I had a doubt - should I memorize the hex values for everything? Nope. Not necessary. All I need to remember is only 0 to 9 and A to F : their binary stuffs.

Number Systems

A single byte consists of 8 bits. In binary notation, it’s value is from 00000000 base 2 to 11111111 base 2. When we are viewing the same as a decimal number, then it’s value ranges from 0 to 255. But we cannot be writing long 0s and 1s or just a decimal notation to accurately describe how the computer models it. Instead, we write the bit patterns as base 16.

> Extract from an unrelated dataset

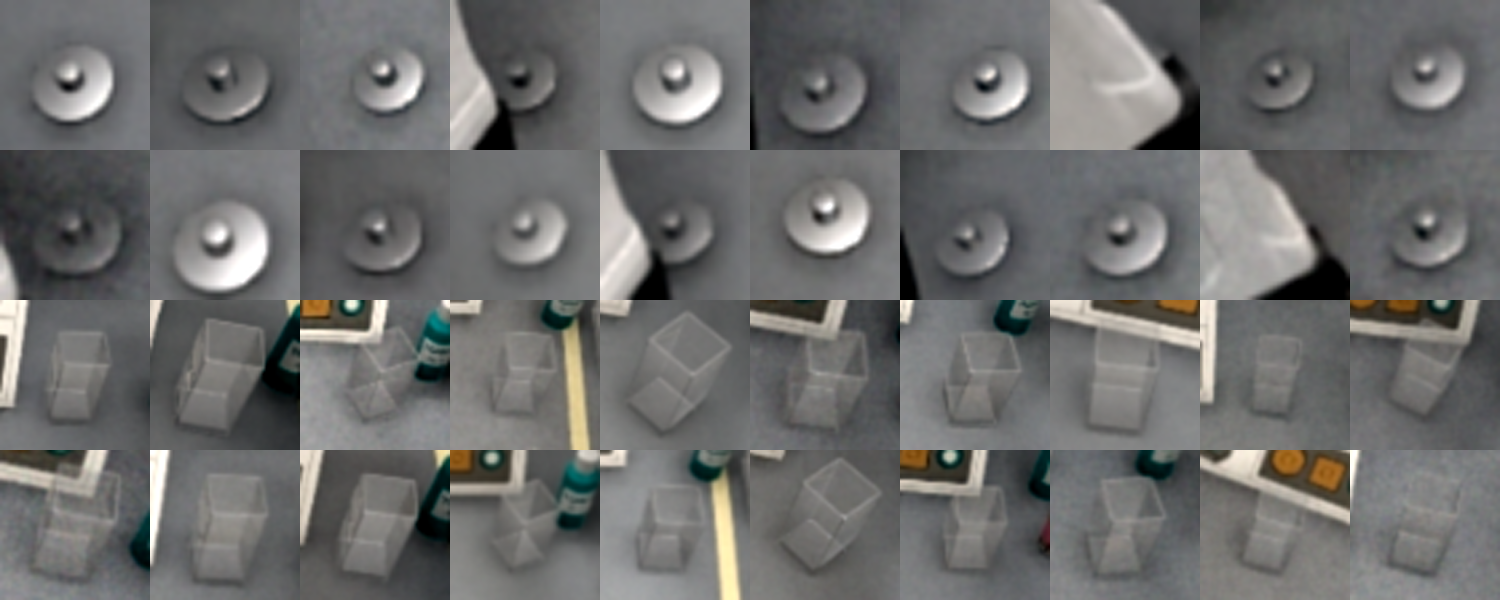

A byte is 8 bits. And each byte can be represented as a 16 character hex value. But this is architecture dependent and is always not fixed. We will come to that later.

In the hexadecimal system, we have : 
0, 1, 2, 3, 4, 5, 6, 7, 8, 9, A, B, C, D, E, F 
where it corresponds to 
0, 1, 2, 3, 4, 5, 6, 7, 8, 9, 10, 11, 12, 13, 14, 15, 16
in the decimal number system. 
The binary equivalent of them is :
0000, 0001, 0010, 0011, 0100, 0101, 0110, 0111, 1000, 1001, 1010, 1011, 1100, 1101, 1110, 1111

Hex to Bin

Suppose you are given a number 0x173A4C : obvious conditions-

• When something starts with 0x having similar pattern, it is exactly a hexadecimal notation.
• It would contain only 0 to 9 and A to F.
• It can be expressed as both uppercase and lowercase or even mixed case.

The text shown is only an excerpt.